An extension won't address all your tax dilemmas. Some deadlines remain carved in stone regardless of when you file your return.
There's No Extra Time to Fund an IRA
Contributions to a traditional IRA and Roth IRAs are still due by the original April 15 deadline unless you're self-employed.
Switching from Joint to Separate Married Returns
Married taxpayers who file jointly before the April deadline still only have until April 15 to amend their tax returns to switch to the married filing separately status.
The Mark-To-Market Election for Professional Traders
You must make this election by the original April 15 due date.
You Might Confuse the IRS
The IRS will most likely think you have to file a tax return if you ask for an extension. The agency might ask you to file a return anyway because you filed an extension to ask for additional time, then ended up not filing—perhaps because you realized that you don't meet the income requirements.

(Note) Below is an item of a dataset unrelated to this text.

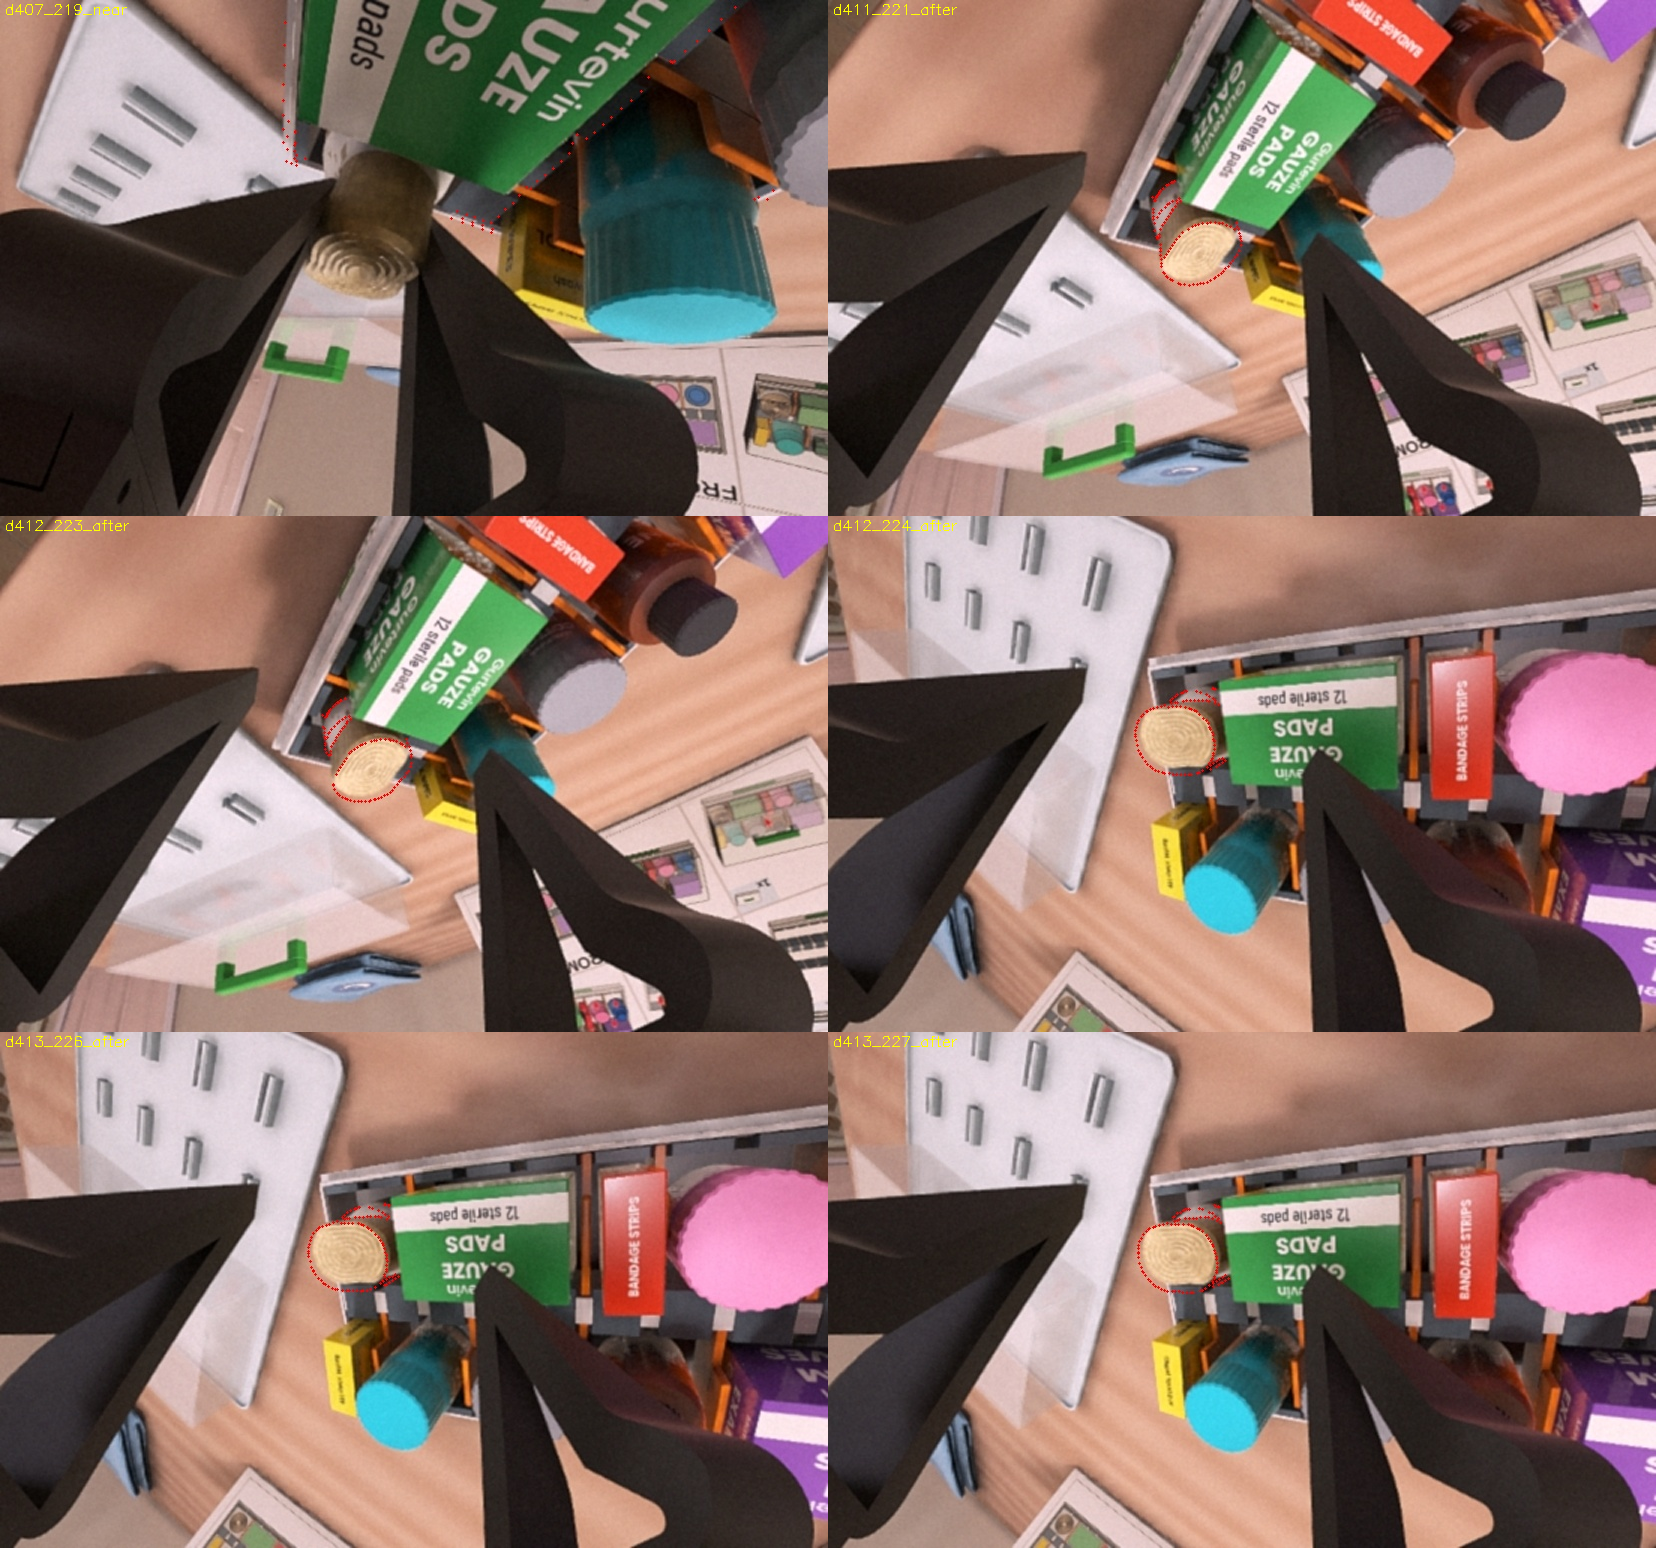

It might be to your advantage to file a tax return even if you don't have to. You might qualify for the earned income tax credit if your income falls below the filing requirement. This is a refundable credit so the IRS will send you the money if you don't owe any taxes, but not if you don't file a return to claim it.
You Can't Recharacterize an IRA Contribution
You could change the nature of your IRA by the October extended deadline before the enactment of the Tax Cuts and Jobs Act (TCJA) as long as your IRA was funded by the April deadline. You could essentially turn your traditional IRA contribution into a Roth IRA, or vice versa, or even use this provision to recharacterize a Roth conversion back to a traditional IRA.
Unfortunately, conversions made after this date cannot be recharacterized under the TCJA as of January 1, 2018.
How to File an Extension
Extensions can easily be filed online. You'll receive a confirmation code from the IRS notifying you that your extension was received if you submit Form 4868 electronically. Most reputable tax preparation software is set up to file an extension for you as well. Otherwise, you can just mail Form 4868 to the IRS; just make sure it's postmarked before April 15. You can't file an extension after this date.